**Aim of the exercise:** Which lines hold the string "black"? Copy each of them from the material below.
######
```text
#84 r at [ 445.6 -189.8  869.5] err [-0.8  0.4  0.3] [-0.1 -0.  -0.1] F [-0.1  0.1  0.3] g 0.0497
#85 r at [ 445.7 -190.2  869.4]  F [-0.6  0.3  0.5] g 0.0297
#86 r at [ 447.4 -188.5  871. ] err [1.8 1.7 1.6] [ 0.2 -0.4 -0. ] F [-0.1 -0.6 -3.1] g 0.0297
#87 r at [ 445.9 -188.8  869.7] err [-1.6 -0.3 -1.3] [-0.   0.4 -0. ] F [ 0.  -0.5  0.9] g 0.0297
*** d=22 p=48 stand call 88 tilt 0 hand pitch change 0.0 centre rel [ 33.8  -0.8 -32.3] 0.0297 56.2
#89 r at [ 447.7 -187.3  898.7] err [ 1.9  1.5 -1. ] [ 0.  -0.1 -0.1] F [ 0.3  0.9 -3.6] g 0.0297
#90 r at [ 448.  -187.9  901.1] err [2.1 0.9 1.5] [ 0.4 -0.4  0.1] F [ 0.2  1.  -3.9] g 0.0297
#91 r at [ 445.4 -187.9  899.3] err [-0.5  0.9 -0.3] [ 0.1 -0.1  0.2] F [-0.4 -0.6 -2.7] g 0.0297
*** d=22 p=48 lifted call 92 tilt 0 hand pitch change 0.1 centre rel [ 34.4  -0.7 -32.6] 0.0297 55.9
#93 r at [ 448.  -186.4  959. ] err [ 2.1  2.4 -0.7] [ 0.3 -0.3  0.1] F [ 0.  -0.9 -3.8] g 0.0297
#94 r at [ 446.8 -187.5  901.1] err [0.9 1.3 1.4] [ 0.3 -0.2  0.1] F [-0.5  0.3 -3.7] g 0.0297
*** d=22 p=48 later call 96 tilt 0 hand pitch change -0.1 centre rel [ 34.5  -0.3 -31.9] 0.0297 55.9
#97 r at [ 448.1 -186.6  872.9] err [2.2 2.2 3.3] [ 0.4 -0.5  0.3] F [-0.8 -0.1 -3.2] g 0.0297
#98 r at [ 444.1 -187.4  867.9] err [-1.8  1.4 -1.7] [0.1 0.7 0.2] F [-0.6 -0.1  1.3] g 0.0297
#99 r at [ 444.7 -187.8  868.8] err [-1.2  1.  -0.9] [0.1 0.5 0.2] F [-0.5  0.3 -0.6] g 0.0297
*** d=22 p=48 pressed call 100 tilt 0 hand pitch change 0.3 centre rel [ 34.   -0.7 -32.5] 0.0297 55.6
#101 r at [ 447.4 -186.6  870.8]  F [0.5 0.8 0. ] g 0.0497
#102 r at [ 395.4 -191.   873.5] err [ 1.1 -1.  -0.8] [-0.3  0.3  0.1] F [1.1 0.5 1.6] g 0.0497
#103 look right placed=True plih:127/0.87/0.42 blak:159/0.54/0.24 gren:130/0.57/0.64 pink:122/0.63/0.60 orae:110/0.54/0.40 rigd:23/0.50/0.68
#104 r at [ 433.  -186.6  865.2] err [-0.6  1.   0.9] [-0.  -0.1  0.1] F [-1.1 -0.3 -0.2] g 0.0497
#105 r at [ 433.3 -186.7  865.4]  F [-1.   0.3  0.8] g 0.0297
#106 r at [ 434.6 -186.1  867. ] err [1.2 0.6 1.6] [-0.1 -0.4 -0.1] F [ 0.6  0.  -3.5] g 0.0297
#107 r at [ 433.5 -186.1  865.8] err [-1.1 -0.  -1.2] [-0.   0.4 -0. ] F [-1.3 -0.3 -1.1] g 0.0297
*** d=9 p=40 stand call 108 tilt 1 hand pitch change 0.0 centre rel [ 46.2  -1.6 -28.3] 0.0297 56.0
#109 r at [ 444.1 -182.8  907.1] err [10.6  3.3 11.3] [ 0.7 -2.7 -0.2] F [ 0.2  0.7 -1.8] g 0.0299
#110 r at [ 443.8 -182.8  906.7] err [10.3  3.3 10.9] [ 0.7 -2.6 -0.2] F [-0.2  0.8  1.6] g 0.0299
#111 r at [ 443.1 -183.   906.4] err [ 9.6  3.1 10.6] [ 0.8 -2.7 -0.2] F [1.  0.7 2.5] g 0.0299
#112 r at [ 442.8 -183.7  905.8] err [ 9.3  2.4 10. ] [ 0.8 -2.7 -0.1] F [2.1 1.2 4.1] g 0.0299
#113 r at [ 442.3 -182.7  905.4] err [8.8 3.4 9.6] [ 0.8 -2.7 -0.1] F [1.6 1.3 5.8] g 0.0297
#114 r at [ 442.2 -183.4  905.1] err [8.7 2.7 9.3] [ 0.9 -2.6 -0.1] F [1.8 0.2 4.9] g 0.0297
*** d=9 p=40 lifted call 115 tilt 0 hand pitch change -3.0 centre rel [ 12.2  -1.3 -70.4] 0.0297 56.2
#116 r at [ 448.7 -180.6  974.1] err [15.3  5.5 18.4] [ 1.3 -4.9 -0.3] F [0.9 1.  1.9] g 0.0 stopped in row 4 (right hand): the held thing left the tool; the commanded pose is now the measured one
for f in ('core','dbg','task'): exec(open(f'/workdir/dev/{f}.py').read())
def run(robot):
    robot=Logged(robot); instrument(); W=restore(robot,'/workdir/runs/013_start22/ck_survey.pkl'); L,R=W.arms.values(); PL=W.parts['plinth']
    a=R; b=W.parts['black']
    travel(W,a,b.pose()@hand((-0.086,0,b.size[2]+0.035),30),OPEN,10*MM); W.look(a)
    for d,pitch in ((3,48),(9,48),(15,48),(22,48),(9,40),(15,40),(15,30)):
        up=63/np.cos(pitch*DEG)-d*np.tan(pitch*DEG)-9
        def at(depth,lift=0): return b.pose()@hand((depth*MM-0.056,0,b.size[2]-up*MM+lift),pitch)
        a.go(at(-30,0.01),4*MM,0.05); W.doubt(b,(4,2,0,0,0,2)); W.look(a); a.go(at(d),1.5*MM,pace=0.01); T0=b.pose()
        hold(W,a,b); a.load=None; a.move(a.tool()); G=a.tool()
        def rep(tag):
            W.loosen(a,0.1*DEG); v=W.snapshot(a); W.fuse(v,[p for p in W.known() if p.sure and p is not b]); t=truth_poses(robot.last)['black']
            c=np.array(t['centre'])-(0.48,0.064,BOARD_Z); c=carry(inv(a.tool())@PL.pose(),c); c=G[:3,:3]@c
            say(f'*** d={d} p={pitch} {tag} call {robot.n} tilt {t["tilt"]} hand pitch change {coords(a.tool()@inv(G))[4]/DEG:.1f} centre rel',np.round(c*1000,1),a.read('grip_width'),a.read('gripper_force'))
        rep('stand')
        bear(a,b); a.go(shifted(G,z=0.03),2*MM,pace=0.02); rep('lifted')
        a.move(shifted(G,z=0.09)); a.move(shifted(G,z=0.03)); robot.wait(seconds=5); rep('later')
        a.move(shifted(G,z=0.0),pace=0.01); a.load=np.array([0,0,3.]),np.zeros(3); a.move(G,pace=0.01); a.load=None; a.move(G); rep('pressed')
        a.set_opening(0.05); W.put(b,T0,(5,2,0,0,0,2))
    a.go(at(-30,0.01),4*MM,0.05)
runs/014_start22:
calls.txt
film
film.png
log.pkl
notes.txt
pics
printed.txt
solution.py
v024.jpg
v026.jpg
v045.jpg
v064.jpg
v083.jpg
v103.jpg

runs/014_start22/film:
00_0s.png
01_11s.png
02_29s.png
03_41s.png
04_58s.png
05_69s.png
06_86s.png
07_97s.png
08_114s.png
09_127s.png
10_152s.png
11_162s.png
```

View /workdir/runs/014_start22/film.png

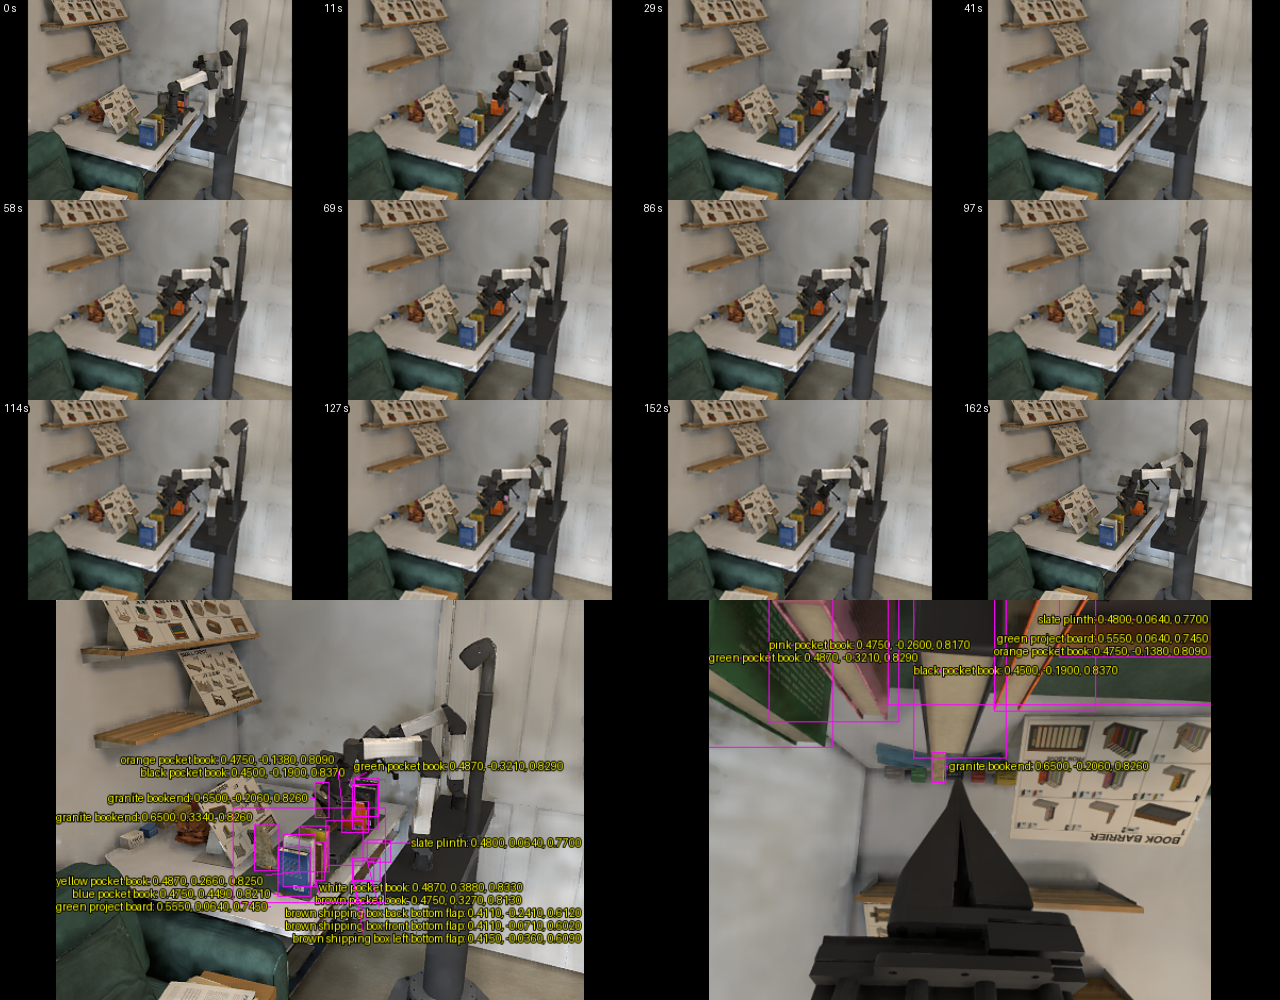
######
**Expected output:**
    a=R; b=W.parts['black']
            W.loosen(a,0.1*DEG); v=W.snapshot(a); W.fuse(v,[p for p in W.known() if p.sure and p is not b]); t=truth_poses(robot.last)['black']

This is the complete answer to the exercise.